Yes. Make sure they (matchmaker) have results of course but let's just say there are people out there who you will match with just fine.
One thing that women have to be "okay" with if you are searching for a match who isn't wanting to have kids, is guys who are a little older but that depends on various factors. If you don't want to have children and you're say 28-35, you want to look for a guy in his fourties (minimum) but who still is youthful so that he, if you are not one to go for older guys, doesn't give off the older guy vibe. In other words, you want to feel like he will be able to keep up with your level of energy. Can you find a match in your age group? Sure. Is it unlikely....um...yeah. And if a matchmaker hears that you insist they must be in your age group, they already know you're an impossible match (or rather unlikely) esp when you attach "no kids" to that group.
One thing I found a lot while working there is that people were just unreasonable. They wanted a guy their age, with no kids, who didn't want kids,and they got even more specific that he has to look like xyz with xyz job. Don't get me wrong I worked for an upscale matchmaker so the clients were always well off or rich and very busy which is why they came to her because they weren't the type to go to clubs, and they wanted to meet the love of their lives. So that's a given, but when you're so specific, then know that you're looking for a small % of avail men and as a matchmaker....they're going to roll their eyes at your application and kim. That doesn't mean to accept guys with kids either but have a reasonable list of what you want and don't want...it shouldn't be a mile long.
Should you have standards? sure. Just be reasonable and assess the situation. For instance: Most guys in their 30's are going to want to have children. (NOTE I SAID most).

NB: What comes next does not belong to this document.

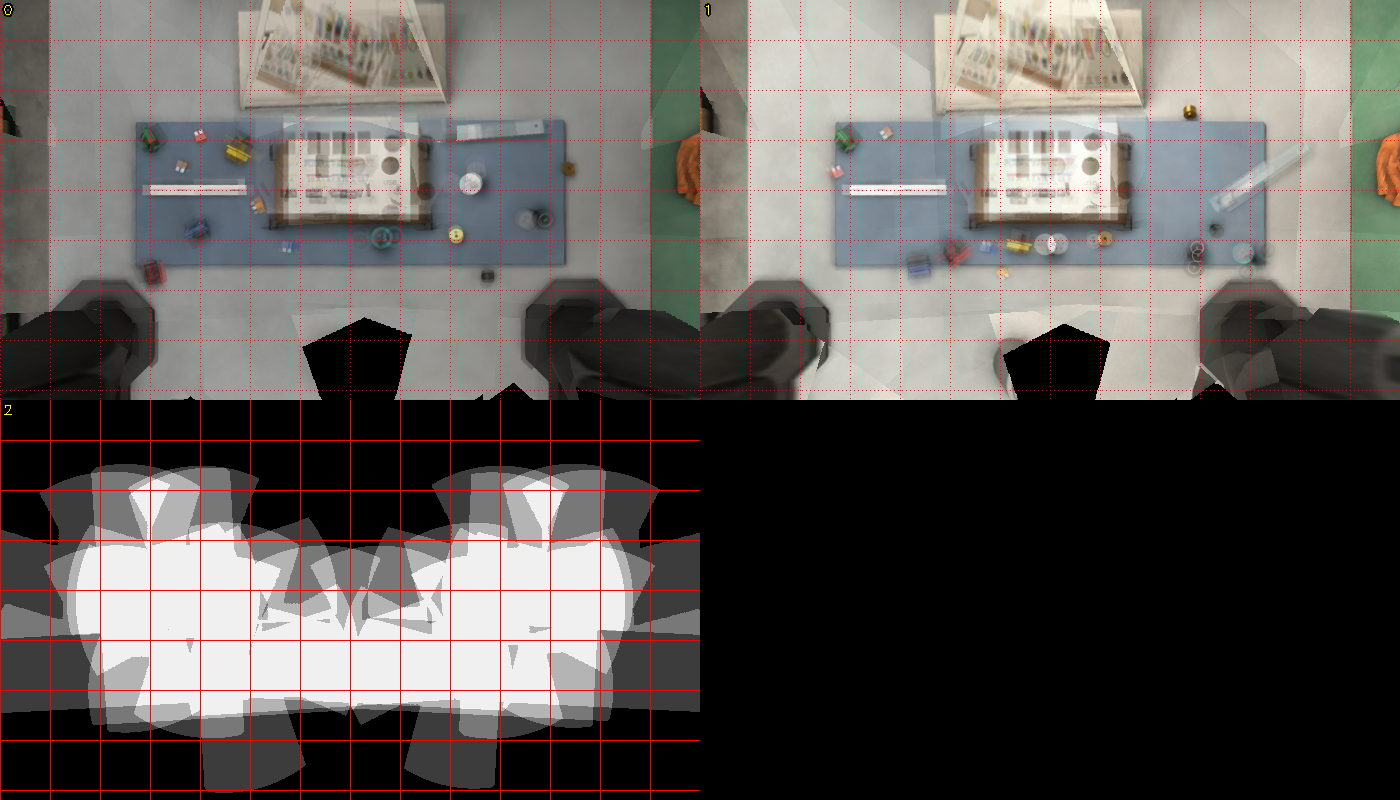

Most guys in their 40's and on will be divided into the "have children", "Want to have children but were to busy building their empire", "are cray cray in their expectations of women which is why they've never married (for the ones who never married and not all never marrieds fall into this group but by this age there is some cases where natural selection comes into play lol: some are pigs, ridiculous in their expectations, or so picky that they deserve to be laughed out of the office)" and finally the "don't want to have children" group.
If they waited this long, they could likely want to just have a wife and travel, or want little ones, or already have them. Then if they "have them" is there joint custody, is ex wife across country and he gets them on Holidays? Are you okay with that? Would you prefer someone with older kids (well then you're looking at a guy in his mid fourties to late in a major city at the minimum)...and you'll find the kids in the 16-18 age group ready to go off to (or already in college). Or did he wait to have kids all together and doesn't want them? And btw your matchmaker should be detailed in their questions or else you don't have a good one.
If you're the "second wife" you will still have to deal with possible little ones who visit (and if you're not okay with that, you're going to want to make that specific but open up your "age" group to older men so that you are still in the running with finding lots of matches), and if so (that you're open to little ones visiting, you need to make sure ex wife isn't bat s&^t cray cray, or the guy you're dealing with (because let's face it, sometimes it's the guys fault they're divorced too). In divorces you want amicable situations, or people who just grew out of love ideally especially when kids are involved and NO animosity on either parts. How do you start to find out? See how he refers to his ex (is it through gritted teeth, does he say horrid things about her, etc ?) Later of course when things are serious you'll want to meet the ex especially if there is talk of marriage.